Когда коллективные тела вступают в эпоху распада, писатель-медиум пытается работать с продуктами этого распада так же, как делал это раньше, во время их господства. Здесь, однако, возникает одна трудность: в фазе распада эти тела одновременно самопародийны и открывают в себе такие запасы нерастраченного цинизма, что из их дистанционного созерцателя писатель рискует превратиться в их соперника и конкурента. В 1980-е годы Сорокин привык работать с телами речи, переведение которых в план действия заканчивается для них катастрофой. Продукты распада таких тел непосредственно катастрофичны. Они сами стремятся шокировать, совершать нечто неслыханное.
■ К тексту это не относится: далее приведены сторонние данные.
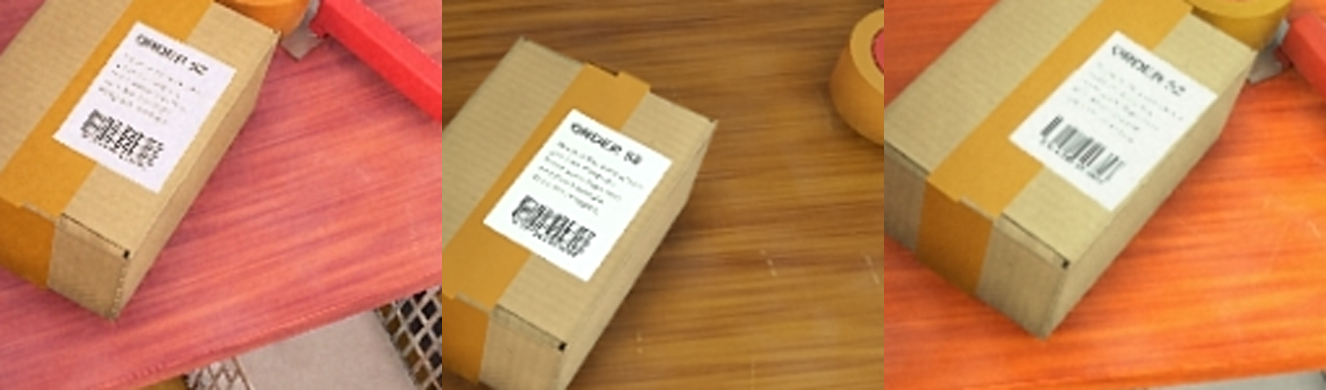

Попытки восстановить по отношению к ним созерцательную дистанцию, как правило, не удаются. Новообразовавшиеся тела сами медиумичны и невольно делают все для того, чтобы затруднить работу медиума. Поскольку новой формой невинности оказывается цинизм, эти тела также невозможно совратить. Говоря о кризисе литературы, Сорокин прежде всего имеет в виду кризис словесности в русском понимании этого слова, закат литературы, претендовавшей обволакивать собой весь мир. Как выяснилось уже позднее, осуществлявшаяся с помощью этого типа литературы репрессия в числе прочего составляла питательную почву для существования андеграунда. Он, собственно, и был реакцией на организованную, институционализованную репрессивность, будучи связанным с ней теснее, чем кто-либо еще десять лет назад отваживался предположить. Письмо раннего Сорокина также подпитывалось этой репрессивностью, причем его гонимость и неприемлемость лежали значительно глубже простого социального обличения в духе шестидесятников. Более десяти лет он работал как сапер, взрывавший коллективную речь, так что вокруг него, подобно брызгам, разлетались в стороны комочки тела, попадая в лицо самим говорящим. Иногда им, давясь и ругаясь, приходилось съедать свою собственную речь. Но потом, на стадии распада, этот процесс стал внутренним продуктом их жизнедеятельности.